If nearby Vertices are not fixed up as being same, all sorts of other issues would result. Models would bloat because there would be potentially vast numbers of Vertices all very close to each other. Faces would fail to be created because their “corners” would be split into two points instead of one. The messes would be far more frequent and uglier than the existing scaling problem.
So, the real question for SU 2016 isn’t whether such a threshold is needed, it is whether the value could be better chosen or somehow made smarter so that there are fewer situations where novices are confused and frustrated by this behavior.
i don’t disagree with that… further, i’ve hardly ever (like once a year maybe) encountered the problem with the scale i draw at.
that said, think of how many times the question gets answered-> “where are my faces??” etc.
seems like the most answered question on the help forums.
agree.
the 3 decimal example is a good one for showing the issue but computers can use a lot more decimals than 3… certainly enough to where you should be able to draw a square 1/1000th inch and have a face form.
At the moment it seems we’ll have to settle for .001" x .002"
That’s as small as I’m able to create with either Rectangle or Line tool an P/P.
An ordinary sheet of paper averages .004" This is like modeling a piece of dust.

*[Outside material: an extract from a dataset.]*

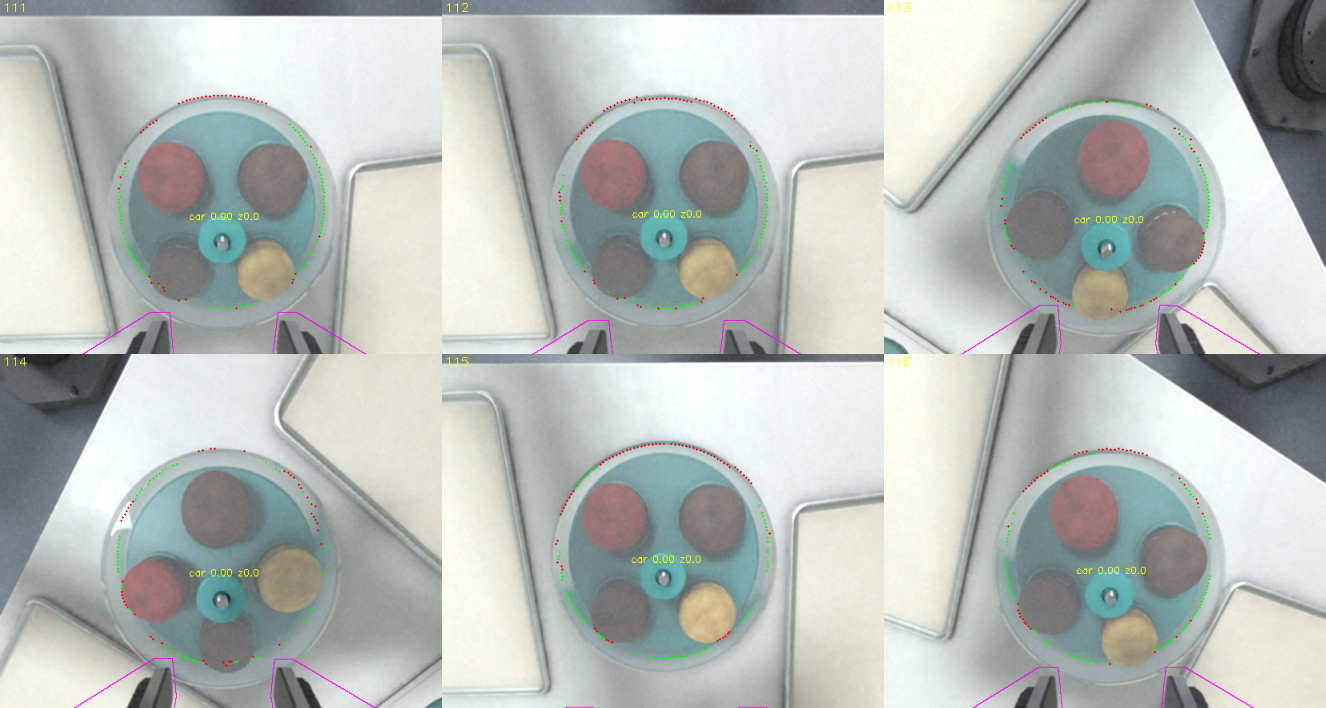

i understand that… but the point was more about everyday computers are plenty capable of doing the calculations and even more accurately than that.
and i didn’t mean literally someone needs to draw a square that size… i’m talking about faces failing to form when drawing at small → yet real world scales… in response to what rangel wished for in the thread.
I have been doing exactly that:
When I have to work with very small components I scale them sometimes up to 1000x and after scale them down.
Of course that´s not pleasant, as my imputing dimensions change.
Also, when I scale down the model at the end of modeling, sometimes it looks terrible (even if it´s a 10 cm length model). Faces get all crazy!
Other problem is, as I use plug-ins to correct my models, when scaled down, huge problems are created and a model that had no mistakes ends up being corrected wrongly by my plug-ins, ending up with very small faces deleted.
About 3D printing small scales:
My problem is even bigger, as I work with high precision CNC miling and my models must have a lot of small details, up to 0.000039 inches…
Sorry I haven’t yet read my down this discussion completely, the title Sketch Up 2016 wish list caught my eye…
I’m really keen to solely use SketchUp for my architect practice, and finally kick autocad into touch!
A major restriction I have in doing this I have in doing this not having the ability to design efficiently in 2D within sketchup, or produce quick 2D details in reference to the 3D model.
A couple of SketchUp 2016 suggestions,
A 2D view lock
Line types, colours, weight /thickness.
These additions would make the complete software package.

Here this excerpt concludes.